Mr Dickenson’s disenchantment and economic plight reflect a growing crisis for America’s National Guard and Reserve units. They are made up of the country’s “citizen soldiers” and now bear an enormous burden.
Long deployments and the risk of death have bred such disenchantment — and a significant drop in recruits — that General James Helmly, the chief of the Army Reserve, recently told the Pentagon that it is “rapidly degenerating into a broken force”.
Most of these soldiers are men and women who have day jobs as electricians, firemen, teachers, local politicians, shopkeepers or doctors. Some of them are simply students looking for financial help with their studies who joined up before the September 11 attacks, attracted by the old sales pitch: give us two weeks a year and a weekend a month, and we will give you cash, job training and the chance to fight fires or help local towns hit by natural disasters.
But Afghanistan and Iraq have changed all that. Because of the massive global commitment of America’s regular military, these part-time soldiers now represent nearly 50 per cent of the 150,000 US troops now in Iraq.
They have suffered 20 per cent of US deaths in Iraq, according to their commanders, or nearly 300 of the 1,480 killed. But it is the massive impact that these long deployments have on their lives back home that is breeding the greatest resentment.
Despite a 1994 law obligating employers to give Guard or Reserve members deployed for less than five years their old job back, it is hard on small business owners and the self-employed, and can be circumvented by companies who claim that they need to “restructure”.
A recent study found that 40 per cent of Guard and Reserves have lost substantial income while overseas. There have also been nearly 5,000 complaints lodged against employers by returning soldiers demanding their old jobs back. Having fought in Iraq, thousands are facing an even tougher battle when they return home: heavy debt, unemployment and broken marriages.

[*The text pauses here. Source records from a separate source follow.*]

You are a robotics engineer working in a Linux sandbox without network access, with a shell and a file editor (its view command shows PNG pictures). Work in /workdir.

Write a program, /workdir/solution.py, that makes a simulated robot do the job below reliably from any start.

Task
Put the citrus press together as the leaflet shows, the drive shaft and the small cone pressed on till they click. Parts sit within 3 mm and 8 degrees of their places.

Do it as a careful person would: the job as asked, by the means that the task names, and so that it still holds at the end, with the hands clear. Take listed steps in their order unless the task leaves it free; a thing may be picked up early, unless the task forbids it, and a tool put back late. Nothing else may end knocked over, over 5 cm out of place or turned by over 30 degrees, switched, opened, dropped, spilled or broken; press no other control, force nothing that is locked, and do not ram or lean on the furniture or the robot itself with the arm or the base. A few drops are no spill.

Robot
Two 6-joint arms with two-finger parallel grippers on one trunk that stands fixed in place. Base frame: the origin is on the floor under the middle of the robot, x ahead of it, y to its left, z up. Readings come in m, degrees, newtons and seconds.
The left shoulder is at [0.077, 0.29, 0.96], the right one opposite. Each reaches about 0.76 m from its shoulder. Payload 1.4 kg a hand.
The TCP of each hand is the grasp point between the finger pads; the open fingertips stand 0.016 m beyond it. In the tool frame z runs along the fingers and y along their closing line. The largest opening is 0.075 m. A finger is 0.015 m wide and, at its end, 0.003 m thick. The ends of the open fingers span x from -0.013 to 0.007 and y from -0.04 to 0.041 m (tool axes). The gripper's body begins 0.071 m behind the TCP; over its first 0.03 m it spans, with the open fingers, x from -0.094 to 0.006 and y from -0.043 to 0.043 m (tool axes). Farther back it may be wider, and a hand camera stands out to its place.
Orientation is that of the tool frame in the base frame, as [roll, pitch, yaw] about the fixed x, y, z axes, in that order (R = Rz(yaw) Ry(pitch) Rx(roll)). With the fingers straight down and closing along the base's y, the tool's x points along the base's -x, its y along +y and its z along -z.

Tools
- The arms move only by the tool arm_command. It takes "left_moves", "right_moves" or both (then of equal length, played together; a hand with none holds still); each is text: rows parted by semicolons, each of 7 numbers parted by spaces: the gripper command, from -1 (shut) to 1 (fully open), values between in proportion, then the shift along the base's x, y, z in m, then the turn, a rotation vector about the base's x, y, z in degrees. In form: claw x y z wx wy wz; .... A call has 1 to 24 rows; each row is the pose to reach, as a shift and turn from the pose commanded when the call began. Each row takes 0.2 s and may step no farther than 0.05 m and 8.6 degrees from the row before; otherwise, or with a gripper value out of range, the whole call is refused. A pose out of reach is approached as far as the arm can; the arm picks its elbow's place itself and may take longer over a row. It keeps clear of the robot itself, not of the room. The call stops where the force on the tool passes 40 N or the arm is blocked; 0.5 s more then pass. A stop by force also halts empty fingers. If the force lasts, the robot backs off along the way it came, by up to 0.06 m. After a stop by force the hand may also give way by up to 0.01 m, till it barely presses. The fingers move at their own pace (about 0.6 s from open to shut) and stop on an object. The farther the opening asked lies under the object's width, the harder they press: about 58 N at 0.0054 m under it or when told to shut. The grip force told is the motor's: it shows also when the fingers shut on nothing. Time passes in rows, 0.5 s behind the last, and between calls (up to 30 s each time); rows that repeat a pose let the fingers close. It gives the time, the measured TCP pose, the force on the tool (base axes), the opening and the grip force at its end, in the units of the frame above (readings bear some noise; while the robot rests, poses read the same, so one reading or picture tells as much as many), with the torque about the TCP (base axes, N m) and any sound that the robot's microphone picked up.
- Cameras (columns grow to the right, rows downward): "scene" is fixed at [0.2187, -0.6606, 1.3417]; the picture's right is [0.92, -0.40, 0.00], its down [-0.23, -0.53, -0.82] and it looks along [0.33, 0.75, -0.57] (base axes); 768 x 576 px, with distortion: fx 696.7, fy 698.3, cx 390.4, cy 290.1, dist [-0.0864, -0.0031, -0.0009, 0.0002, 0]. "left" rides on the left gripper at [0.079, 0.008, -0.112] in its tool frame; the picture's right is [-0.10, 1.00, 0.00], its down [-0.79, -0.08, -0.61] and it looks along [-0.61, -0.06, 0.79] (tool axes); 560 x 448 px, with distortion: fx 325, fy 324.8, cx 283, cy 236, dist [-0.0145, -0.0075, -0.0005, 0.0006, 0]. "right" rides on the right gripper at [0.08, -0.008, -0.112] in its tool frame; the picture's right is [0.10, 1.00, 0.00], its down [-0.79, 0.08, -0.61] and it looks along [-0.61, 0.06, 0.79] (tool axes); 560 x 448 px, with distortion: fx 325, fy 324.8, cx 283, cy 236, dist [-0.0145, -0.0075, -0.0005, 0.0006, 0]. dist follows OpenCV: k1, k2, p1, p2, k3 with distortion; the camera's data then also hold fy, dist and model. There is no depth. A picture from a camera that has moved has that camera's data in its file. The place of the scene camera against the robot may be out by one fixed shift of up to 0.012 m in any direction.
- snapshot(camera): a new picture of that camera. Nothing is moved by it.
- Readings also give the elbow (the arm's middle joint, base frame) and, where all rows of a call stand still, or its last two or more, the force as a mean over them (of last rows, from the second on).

“The biggest problem is predictability,” said Lou Leto, of the Reserve Officer Association. “You’re told you’ll be going for six months. You tell your employer that and then, boom, you’re extended: you don’t come back. Then you come back and six months later you’re deployed again. We’re frequently coming across people who have lost their businesses.
It’s having a big impact on retention.”
They are fighting an uphill battle in rural America, which provides 70 per cent more recruits for the Guard and Reserve than the cities.
Barbara Paige, from Manning, Iowa, has her two sons Mike, 24, and Matthew, 25, in Afghanistan. Like the rest of the town, she is immensely proud of them, but adds: “The burden on Iowa has been huge. I guess I feel the National Guard has always been the one to help with natural disasters.Now a lot of Guard men and women are going on to the front line — and that’s scary.”